With global militaries adopting unmanned systems for layered combat operations in modern warfare, India is trying to catch up with other countries to scale up production of different kinds of drones to become future ready as the multi-front threat environment around India persists.
Ukraine, which has mastered the art to exploit different formats of unmanned systems technology to sustain war for years against the military might of Russia, reportedly produces over 20,000 drones per day and is aiming to take the production to 7 million this year.
Similarly, Russia reportedly produces somewhere between 1,500 to 2,500 drones per day while the number is believed to be much more in case of China, which does not share information regarding its military affairs.
Iran too demonstrated its unmanned platform capability, with its Shaheed kamikaze drones drawing global attention, in the war with the US and Israel. They, as per international reports, have a continuous supply chain and have an inventory of 10,000 of different types of drones.
In India, drone industry is trying to ramp up production capacity to meet the urgency of this shift senior Indian military leadership has repeatedly underscored but need orders to sustain manufacturing.
Zen Technologies CMD Ashok Atluri stated that his company has introduced a new interceptor drone. The production capacity is 15,000 per month on three shifts which can be scaled if required, he added.
Likewise, IG Defence said it is accelerating preparedness for a future defined not just by firepower, but by scale, speed, and technological adaptability. It’s now rolling out 200 First-Person View (FPV) drones per day.
Bhubaneswar-based BonV Aero’s co-founder and CEO Satyabrata Satapathy said that they have the capacity to supply 300 drones per month.
Sai Pattabiram, founder of Chennai-based Zuppa Geo Navigation Technologies, informed that they can deliver over 12,000 drones per year now, which works out to 1000 drones per month, but the military, according to him, needs to move on with Request for Proposals so that orders for industry increases exponentially.
Army Chief General Upendra Dwivedi recently emphasised the need for 8,000–10,000 UAVs per corps, including FPV units, to effectively dominate contested airspace along the Line of Actual Control (LAC) and Line of Control (LoC) -- the borders with China and Pakistan respectively.
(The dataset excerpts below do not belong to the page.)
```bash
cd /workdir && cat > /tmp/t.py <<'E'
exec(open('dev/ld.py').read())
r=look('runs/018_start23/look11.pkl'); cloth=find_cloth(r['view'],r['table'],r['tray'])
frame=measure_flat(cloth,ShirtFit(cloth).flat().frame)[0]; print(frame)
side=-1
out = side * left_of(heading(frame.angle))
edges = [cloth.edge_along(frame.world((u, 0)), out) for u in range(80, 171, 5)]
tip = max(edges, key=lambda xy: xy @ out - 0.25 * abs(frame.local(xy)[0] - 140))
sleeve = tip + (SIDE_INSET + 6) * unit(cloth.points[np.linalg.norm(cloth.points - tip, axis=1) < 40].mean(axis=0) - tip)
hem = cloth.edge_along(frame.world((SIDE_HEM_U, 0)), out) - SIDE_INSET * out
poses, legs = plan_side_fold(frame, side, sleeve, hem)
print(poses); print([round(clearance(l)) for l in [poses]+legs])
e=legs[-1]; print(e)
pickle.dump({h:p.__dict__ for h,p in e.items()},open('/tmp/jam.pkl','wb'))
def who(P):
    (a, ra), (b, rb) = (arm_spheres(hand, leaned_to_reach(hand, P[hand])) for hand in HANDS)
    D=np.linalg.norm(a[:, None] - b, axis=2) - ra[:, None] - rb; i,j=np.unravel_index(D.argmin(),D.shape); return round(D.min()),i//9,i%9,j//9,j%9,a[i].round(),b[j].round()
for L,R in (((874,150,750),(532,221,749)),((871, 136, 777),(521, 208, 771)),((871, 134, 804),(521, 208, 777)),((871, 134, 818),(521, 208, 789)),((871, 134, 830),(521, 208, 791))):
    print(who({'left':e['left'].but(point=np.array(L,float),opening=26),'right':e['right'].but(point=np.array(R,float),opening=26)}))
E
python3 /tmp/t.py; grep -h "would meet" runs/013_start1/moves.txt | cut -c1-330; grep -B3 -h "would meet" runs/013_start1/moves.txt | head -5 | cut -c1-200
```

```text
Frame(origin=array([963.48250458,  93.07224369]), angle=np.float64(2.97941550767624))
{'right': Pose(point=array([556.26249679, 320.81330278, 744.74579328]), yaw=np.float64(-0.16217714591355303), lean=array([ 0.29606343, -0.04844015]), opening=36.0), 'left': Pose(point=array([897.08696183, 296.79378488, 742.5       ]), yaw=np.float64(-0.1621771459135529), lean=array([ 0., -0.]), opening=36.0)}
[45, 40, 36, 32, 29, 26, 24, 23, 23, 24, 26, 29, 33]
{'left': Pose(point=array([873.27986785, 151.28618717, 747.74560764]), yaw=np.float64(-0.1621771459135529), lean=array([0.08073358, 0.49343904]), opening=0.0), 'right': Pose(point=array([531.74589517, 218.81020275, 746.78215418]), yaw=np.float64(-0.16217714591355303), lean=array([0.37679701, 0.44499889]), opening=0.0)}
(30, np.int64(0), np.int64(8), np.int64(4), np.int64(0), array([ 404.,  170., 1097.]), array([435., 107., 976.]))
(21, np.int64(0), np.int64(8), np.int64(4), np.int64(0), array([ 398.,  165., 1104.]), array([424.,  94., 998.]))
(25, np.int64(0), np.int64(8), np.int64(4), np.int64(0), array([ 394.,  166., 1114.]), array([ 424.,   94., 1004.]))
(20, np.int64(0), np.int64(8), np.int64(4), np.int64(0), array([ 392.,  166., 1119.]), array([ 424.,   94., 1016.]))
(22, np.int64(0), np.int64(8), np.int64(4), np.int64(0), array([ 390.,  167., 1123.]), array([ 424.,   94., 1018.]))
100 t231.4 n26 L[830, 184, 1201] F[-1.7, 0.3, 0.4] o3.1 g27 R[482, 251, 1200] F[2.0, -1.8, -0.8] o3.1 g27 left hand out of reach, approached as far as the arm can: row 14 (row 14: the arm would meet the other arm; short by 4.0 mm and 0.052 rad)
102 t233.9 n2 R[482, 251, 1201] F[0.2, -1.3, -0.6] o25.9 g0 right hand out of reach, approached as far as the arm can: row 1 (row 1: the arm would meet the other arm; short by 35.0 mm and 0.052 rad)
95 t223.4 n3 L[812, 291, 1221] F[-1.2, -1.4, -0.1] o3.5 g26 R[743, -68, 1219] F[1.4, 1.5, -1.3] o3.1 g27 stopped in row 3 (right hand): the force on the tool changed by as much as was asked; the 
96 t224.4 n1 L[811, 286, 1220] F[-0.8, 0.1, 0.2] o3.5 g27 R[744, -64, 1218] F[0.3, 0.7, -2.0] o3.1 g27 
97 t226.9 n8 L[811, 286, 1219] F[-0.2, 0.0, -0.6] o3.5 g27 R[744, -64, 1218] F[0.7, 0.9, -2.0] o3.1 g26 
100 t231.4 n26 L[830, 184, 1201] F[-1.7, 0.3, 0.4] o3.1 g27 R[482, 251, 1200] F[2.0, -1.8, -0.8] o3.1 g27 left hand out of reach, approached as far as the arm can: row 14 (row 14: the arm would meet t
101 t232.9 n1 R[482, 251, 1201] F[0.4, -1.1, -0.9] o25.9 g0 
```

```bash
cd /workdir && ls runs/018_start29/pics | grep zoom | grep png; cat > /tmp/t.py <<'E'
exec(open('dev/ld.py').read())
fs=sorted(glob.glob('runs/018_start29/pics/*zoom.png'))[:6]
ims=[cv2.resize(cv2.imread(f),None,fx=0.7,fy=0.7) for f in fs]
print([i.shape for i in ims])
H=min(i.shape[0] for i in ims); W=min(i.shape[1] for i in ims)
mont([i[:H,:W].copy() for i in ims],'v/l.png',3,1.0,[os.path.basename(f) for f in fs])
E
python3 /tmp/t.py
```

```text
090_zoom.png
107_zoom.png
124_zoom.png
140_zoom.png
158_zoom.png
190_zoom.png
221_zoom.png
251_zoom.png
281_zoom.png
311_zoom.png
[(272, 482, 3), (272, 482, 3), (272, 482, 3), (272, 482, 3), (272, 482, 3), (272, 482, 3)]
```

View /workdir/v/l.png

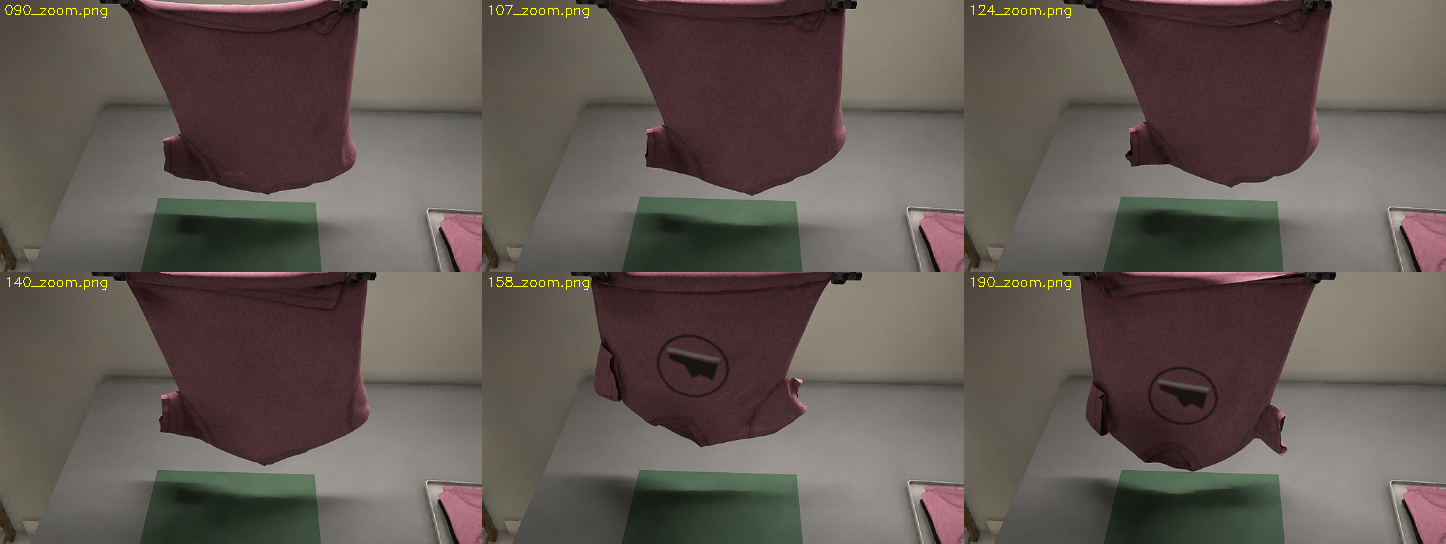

Earlier, former Army Chief General M.M. Naravane had said that future conflicts could require up to 40,000 drones a month.
Drone war
Operation Sindoor was the first drone war for India where Pakistan used hundreds of cheap drones for ISR, kamikaze roles and tried to exhaust expensive counter responses from New Delhi.
India responded -- both kinetically as well as non-kinetically -- with precision, purpose and in an integrated manner.
However, post Ops Sindoor escalation, Indian Army has acquired different categories of indigenous drones to the tune of over ₹5,000 crore, including loitering munitions, kamikaze, and surveillance aerial platforms.
More are in the pipeline. For instance, the Medium Altitude Long Endurance (MALE) drone programme, expected to be worth somewhere between ₹25,000 to ₹30,000 crore, is entering into RFQ proposal stage. Tri-services will acquire 87-97 MALE drones, while the Defence Acquisition Council (DAC) late last December cleared a large-scale procurement of loiter munition systems for artillery regiments which is valued at Loiter ₹79,000 crore.
Unlike conventional defence systems that require long development cycles and significant capital investment, drones represent a new category of agile, high-value, cost-effective force multipliers.
Drones in modern warfare now go far beyond precision strikes and ISR (intelligence, surveillance and reconnaissance), they are being employed for electronic warfare (EW), communication relay, swarm attacks, logistics and supply, battle damage assessment, artillery spotting and fire correction, mine detection and clearance, air defence support, naval warfare, urban combat support, psychological warfare, target designation, training and simulation, autonomous hunter-killer operations and counter-drone operations.